Factory Floor App

Client Location: Dongguan & Foshan, China.
Client Name: Disclosed due to NDA agreement.
Year: 2018-2020

A client who was managing multiple very large factories 🏭 approached me with a series of spatial problems that architects and interior designers had previously failed to address successfully.

Figure 1. Screenshots

I was given a tour of one of the facilities, while I was being informed about multiple problems

The UX problems

  • The client has multiple factories covering thousands of square meters and way-finding in the factories is difficult.
  • Multiple signage approaches were used but none has worked that well. Problems persist due to the space lacking character because of the lack of distinguishing features or visual cues that could help with wayfinding.
  • All the machinery on the factory floor has multiple instruction manuals and other documents that are impractical to have at hand or maintain at each location
  • As many of the machines have software updates, many manuals often in multiple languages, and other documents may need to be updated once or twice a year.
  • Depending on each software update, there might also be important updates regarding occupational safety

All these problems amount to two areas that I considered crucial:

  • Wayfinding, and
  • operational about safety & efficiency

Figure 2. Space without character. Source: unsplash

UX Goals

  • Help users identify where they are, and where they need to go
  • Offer manuals, safety sheets, and other relevant documentation as needed.
  • Prompt occupational safety updates as needed

Each one of these three UX goals needed to be addressed separately. Some of the solutions offered were very non-digital and very low-tech, with a significant impact.

Helping users identify where they are

I designed posters that simply included the names of cities and suggested these posters be placed in prominent locations on the factory floors, to be seen easily in plain eyesight. China has 660+ large cities, many of which have unique names

Figure 3. Chinese Cities by Province
  • Each location in the factory was given a unique Chinese city name and each floor can contain multiple cities.
  • All factories had exhibition rooms that were named after world-renown cities instead.
  • All safety exits and safety meeting points were given famous Chinese poet names.
  • Though extremely simple, this naming convention added much-needed personality to the factory floor.
  • This naming convention for cities and poets was used to achieve the UX goal of improving wayfinding.
Figure 4. Famous cities around the world

Naming Convention

Once the naming convention was agreed upon, I designed simple A3 posters that could be printed immediately and could be reproduced easily without any training. A word document template was provided to the client.

👉🏼 Please note that for high legibility from afar, only cities with two Chinese characters were selected.

Each location in the factory was given a unique city name that corresponded to a specific poster on the factory floor.
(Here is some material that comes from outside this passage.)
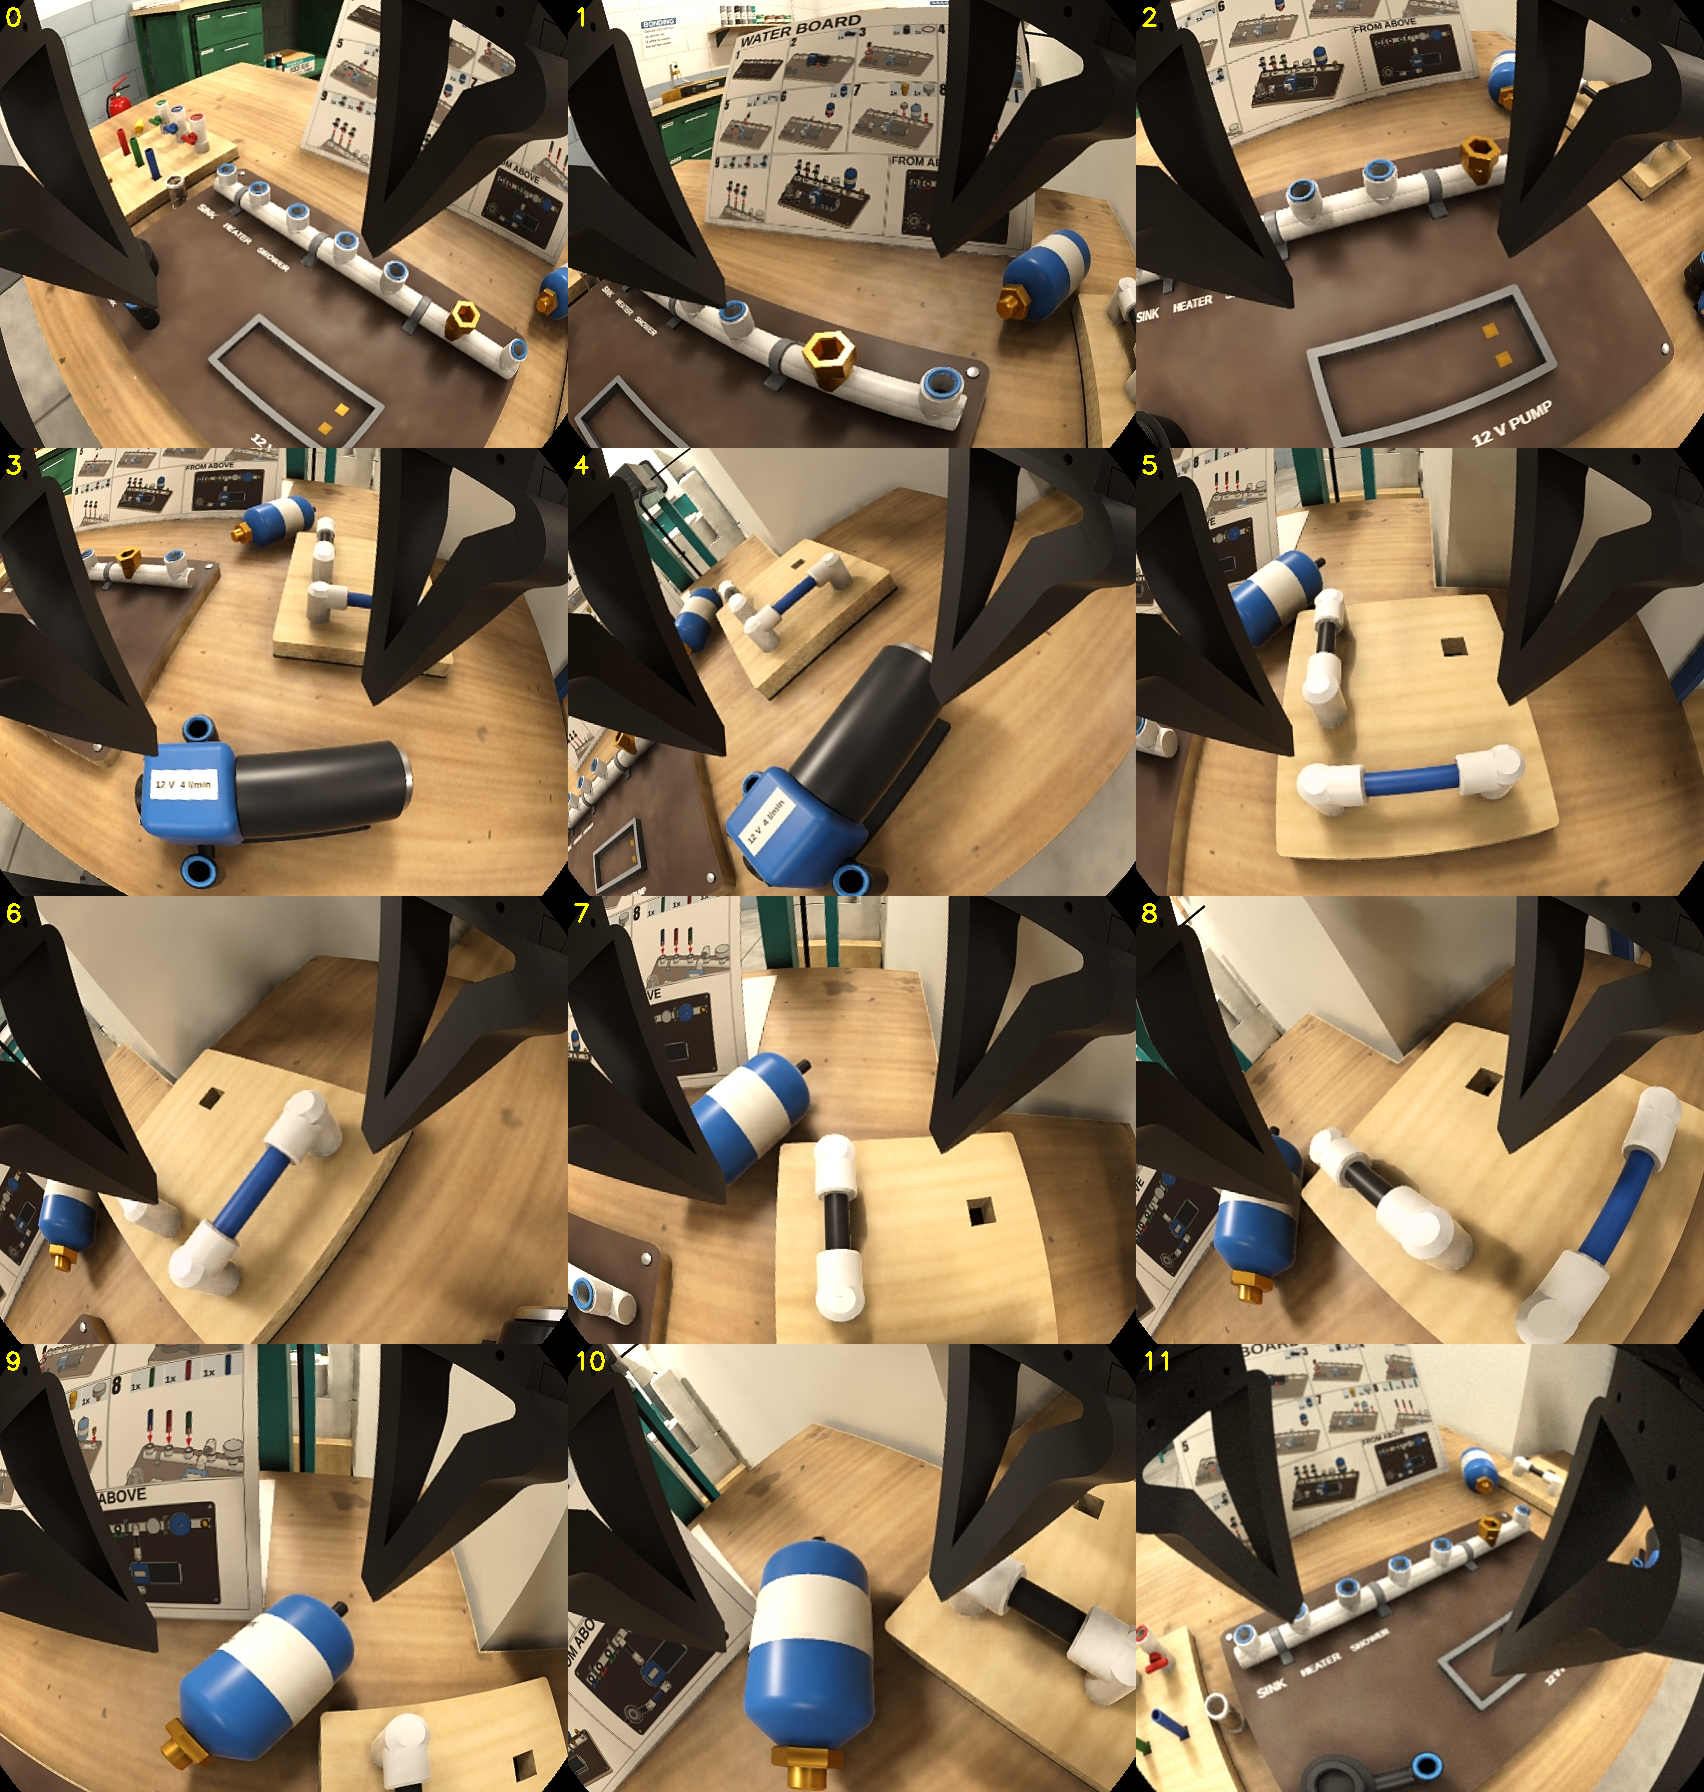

Figure 5. Place Name Poster
Figure 6. Place Name Posters

These posters were quite successful at creating a sense of distinct locations within large monotonous facilities. An app was designed to further support guests and staff navigate through these large buildings.

Figure 7. The Home Screen

The home screen was very simple – users only had to input their location, which was easily seen from the large posters shown in Figures 4 and 5.

Figure 8. Machine Screen

Upon clicking on a machine on the home screen, the user lands on a page where they can see more details regarding the chosen machine. There’s plenty of info on this screen:

  • Last inspection day (which is different than the weekly maintenance)
  • Multiple documents such as instruction and operation manuals, safety guides, maintenance manuals, etc
  • Who is responsible for the machine (including the shift supervisor)
  • Multiple relevant checklists are necessary to be readily available on the factory floor.
Figure 9. Checklist Screen
Figure 10. Directions Screen
  • These checklists are provided in both Chinese and English
  • Users can enlarge the text as much as they physically can, making it easier to place the phone somewhere while using both their hands on their machine.
  • The entire app is designed in a way that Chinese and English are shown at the same time and there is no language setting to choose only one language. This is deliberate for communication reasons – a lot of the factory floor staff do not speak English and international factory managers could simply show their phones to the factory staff so they know exactly what they are looking at.
  • The app also had a feature to offer guidance on how to get from point A to point B. There were no maps, just plain text instructions which made development quick and easy.
  • Users have to input locations either by typing or choosing locations from a list, and the app would automatically display the instructions in plan steps.

Reception – Navigating the factory is now more humane

The client was very happy with the results, and international inspectors, especially engineers from Germany who had a hard time wayfinding and needed to have quick access to the relevant machine documents, were even happier. A quote given was that ‘navigating the factory is now more humane’.

This project was interesting not because of the high technology that went into it, but rather the opposite: the low technology that went into it. Something as simple as giving a name can have an enormous impact.